Technical preparation
Behavioral questions
Frequently asked questions
- What are the key technical skills required for the Data Engineer role at IBM?
- The Data Engineer role at IBM emphasizes over 5 years of experience in data engineering and cloud environments, with a strong focus on Google Cloud Platform (GCP). Key technical skills include Python, advanced SQL, data modeling, ETL/ELT processes, enterprise data warehousing, AI/ML model deployment, REST API creation, containerization (Docker), CI/CD pipelines, and Infrastructure as Code.
- What is the expected experience level for this Data Engineer position at IBM?
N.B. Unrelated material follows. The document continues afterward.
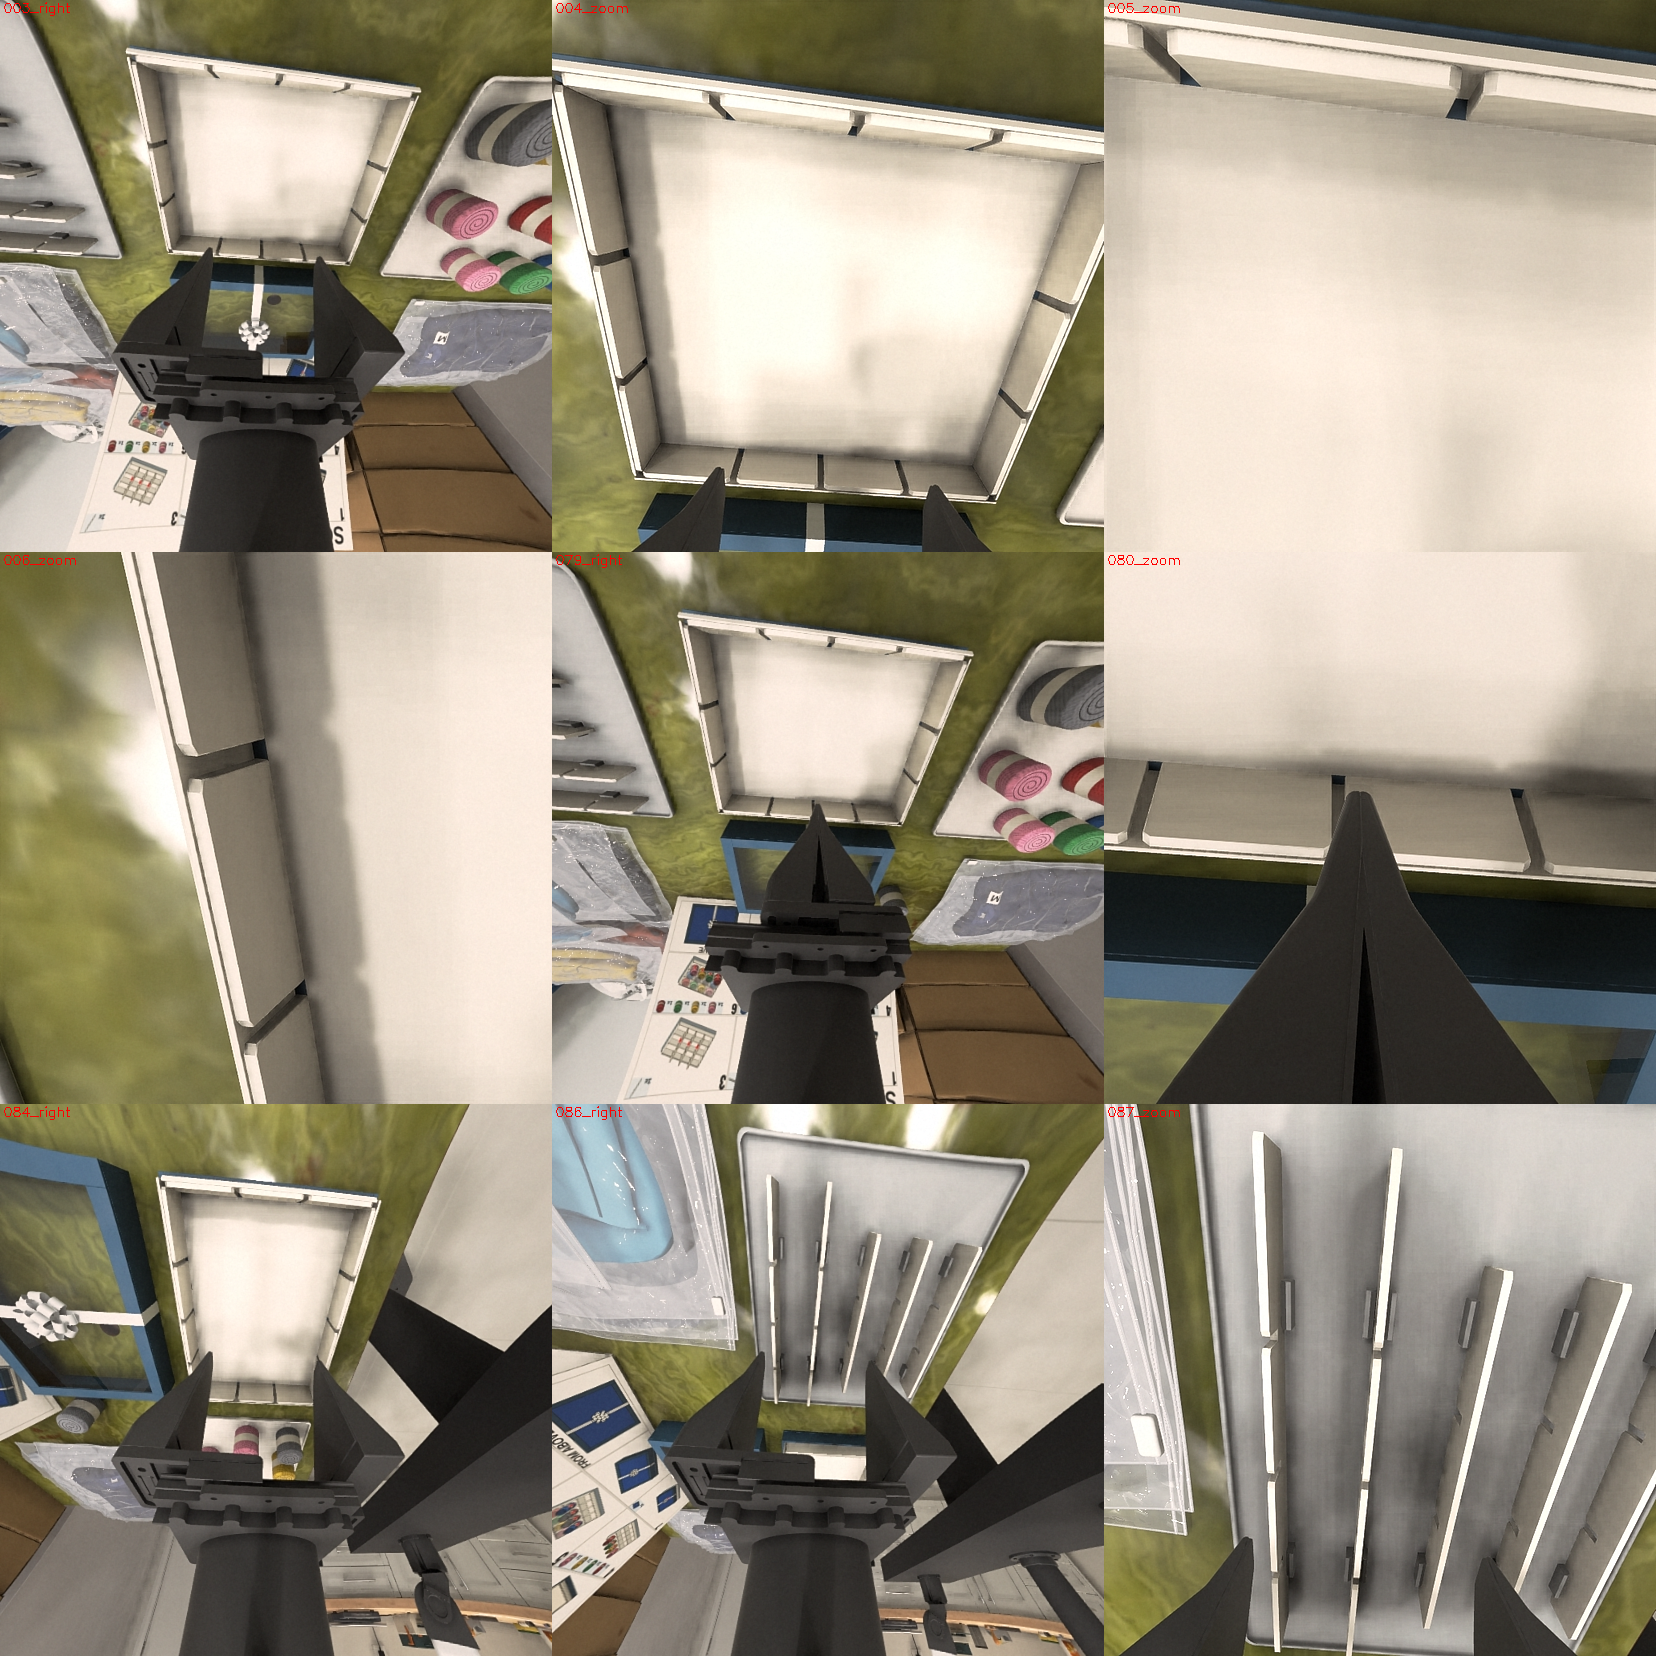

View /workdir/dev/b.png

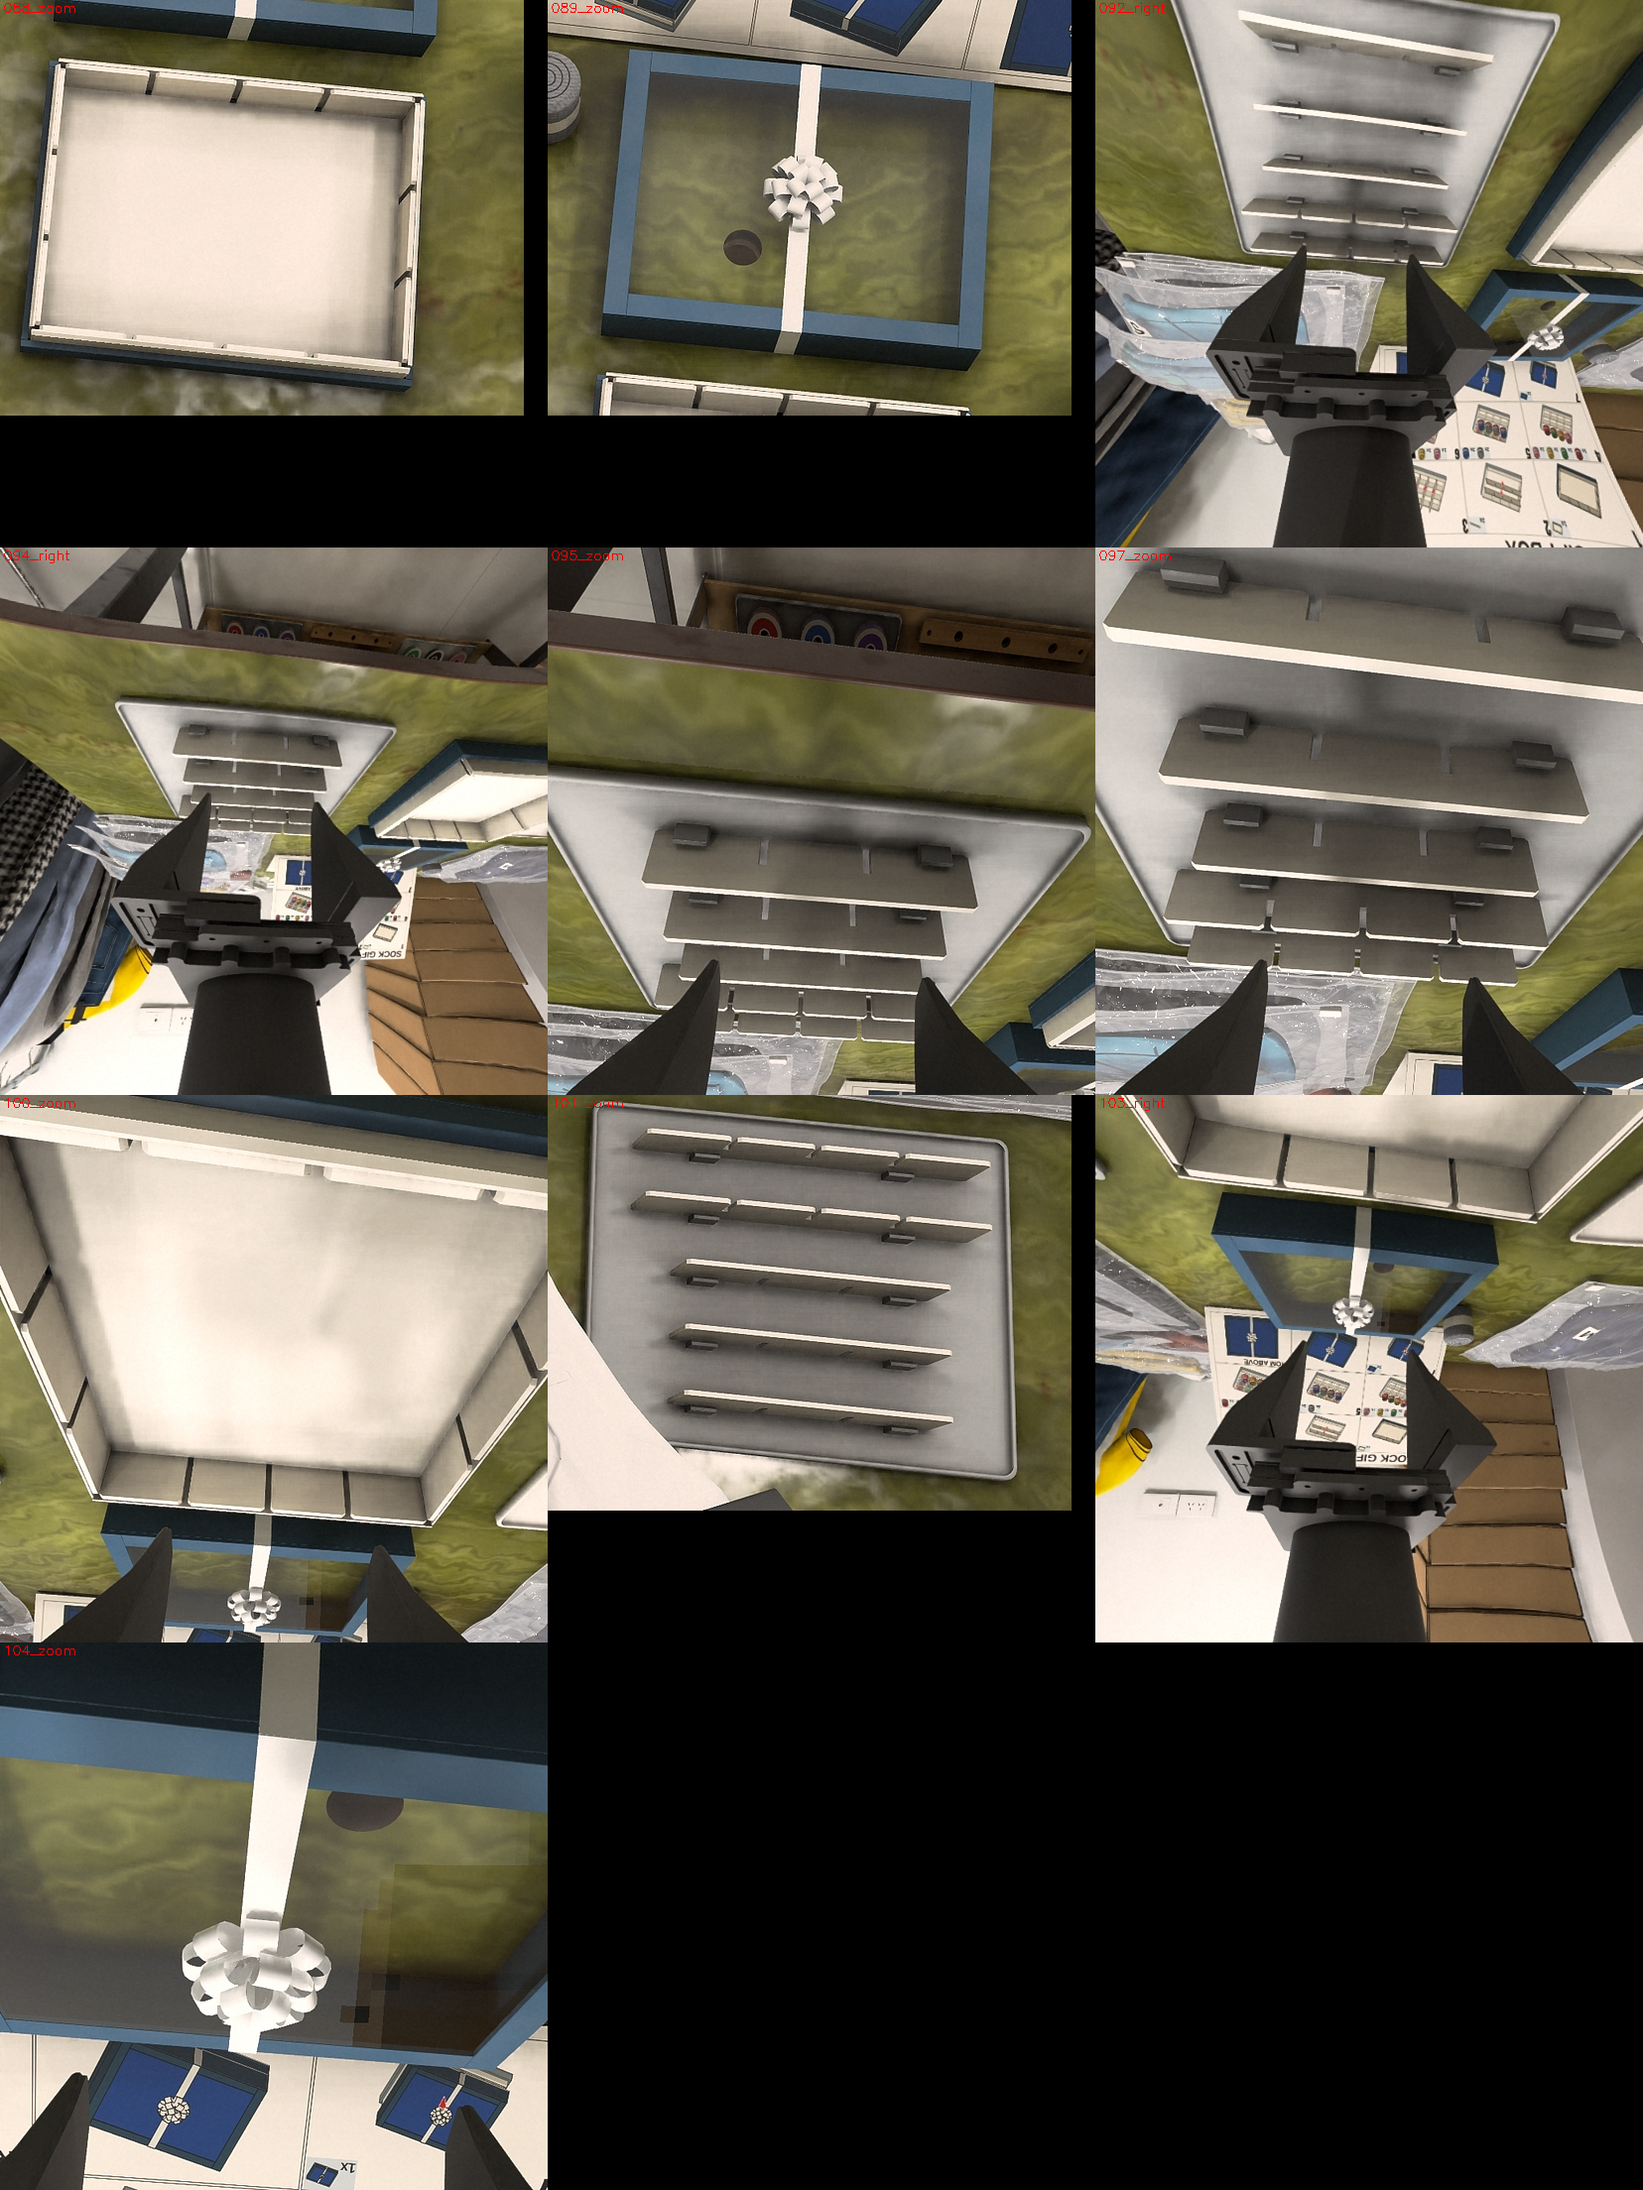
- IBM is seeking experienced professionals for this Data Engineer role, requiring over 5 years of dedicated experience in data engineering and cloud environments. The description also mentions the ability to mentor junior engineers, indicating a need for leadership potential and experience.
- What kind of data pipelines will I be working on as a Data Engineer at IBM?
- As a Data Engineer at IBM, you will be responsible for designing and developing scalable data pipelines, encompassing both batch and real-time processing on Google Cloud Platform (GCP). You will also implement ETL/ELT workflows using tools like Cloud Workflows and Cloud Pub/Sub.
- Does IBM offer opportunities for career growth and learning for Data Engineers?
- Yes, IBM Consulting fosters a culture of growth and empathy, focusing on long-term career development. They encourage challenging the norm, exploring new ideas, and learning new technologies and methodologies. You will also have opportunities to mentor junior engineers.
- What is the role of Machine Learning and APIs in this Data Engineer position?
- This Data Engineer role involves deploying Machine Learning models using Vertex AI and building real-time inference APIs. You will also be responsible for developing and deploying microservices that may interact with these ML models or APIs in production environments.
- What is the expected work arrangement for this Data Engineer role at IBM?
- While the job description doesn't explicitly state the work arrangement, IBM Consulting emphasizes worldwide collaboration. Given the nature of consulting and the mention of various project stages, it's likely to be a hybrid or on-site role, potentially with opportunities for remote work depending on project needs and location.
- What kind of projects can I expect to work on as a Data Engineer with IBM?
- You will work on innovative projects for leading companies across industries, helping them shape their hybrid cloud and AI journeys. This involves designing and developing data platforms, implementing data pipelines, deploying ML models, and building microservices on GCP.